The renderer itself does what you'd expect from a GPU plugin and then some:
MSAA, anisotropic filtering, configurable draw distance with expanded map
loading, fog, skybox and roof handling, colour-blind modes, and FSR
upscaling (render the scene at reduced resolution, EASU + RCAS it back up,
composite the UI at full resolution). Normal overlays, infoboxes and the
CPU UI work as usual, and DrawManager screenshot consumers get a Vulkan
readback path. There's a plugin-by-plugin survey in
docs/COMPATIBILITY_MATRIX.md.
- Linux/X11: working (daily driver). Several open issues, see the issue tracker. The prior sidebar-collapse crash is mitigated by keeping an rlawt GLX context alive for AWT while Vulkan owns rendering.

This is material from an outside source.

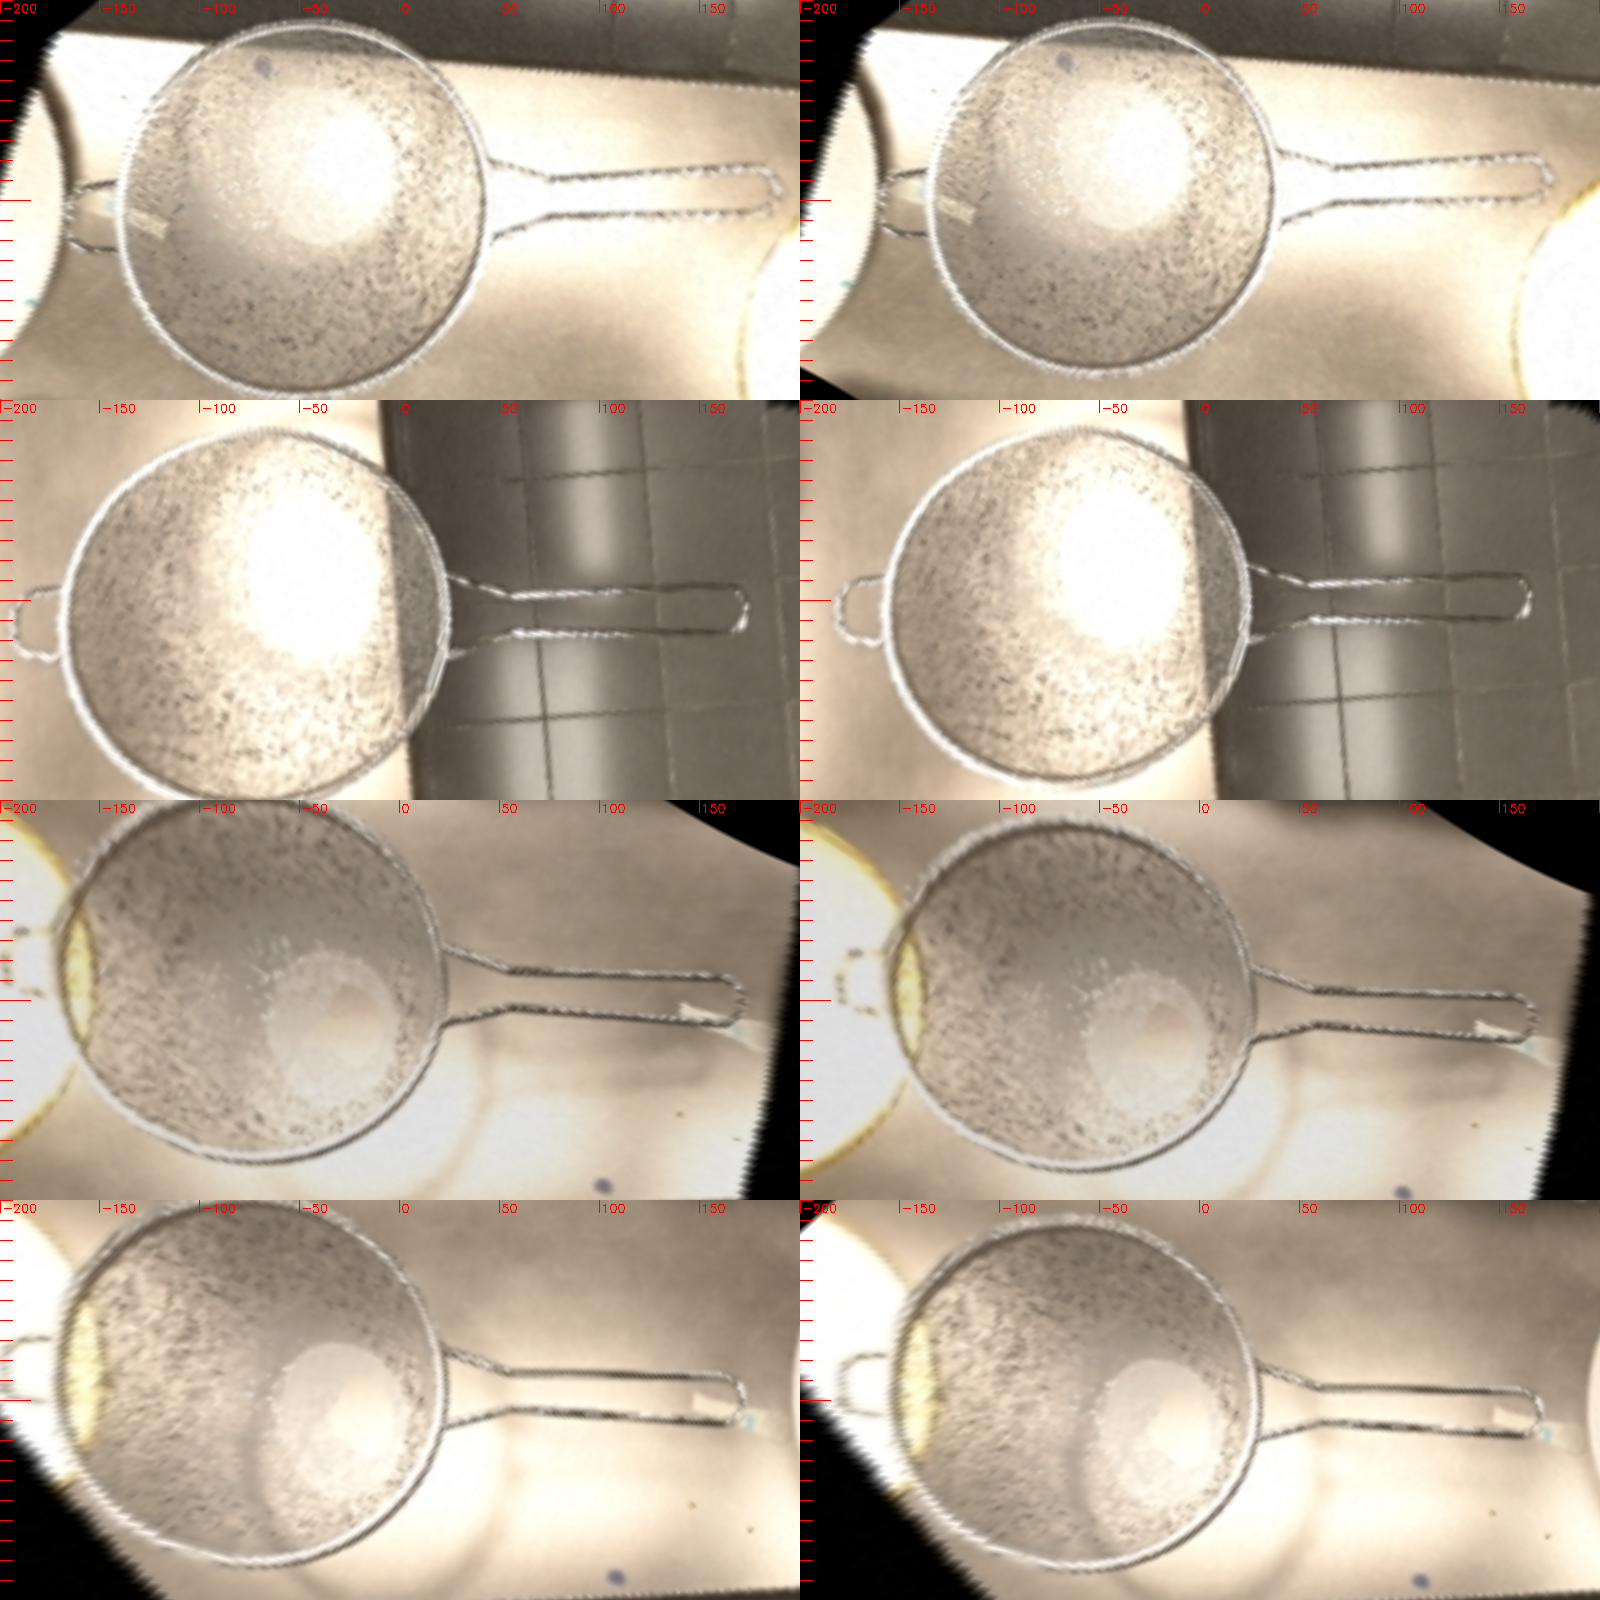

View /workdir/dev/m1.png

- macOS: working on Apple Silicon via MoltenVK.
- Windows: working, tested on NVIDIA.
The plugin defers Vulkan startup until you are logged in. The login screen renders on the CPU, so "nothing happens" at the login screen is expected.
Active development happens in the parent runelite-vkport tree; this
standalone repo is a snapshot intended for cross-platform development
(macOS, Windows, Wayland) where you don't want to pull the whole client
source tree.
-
JDK 21 (Eclipse Temurin), which is what the project is developed and tested against. Get it from Adoptium. The Gradle build still targets Java 11 bytecode so the plugin stays compatible with RuneLite's plugin runtime.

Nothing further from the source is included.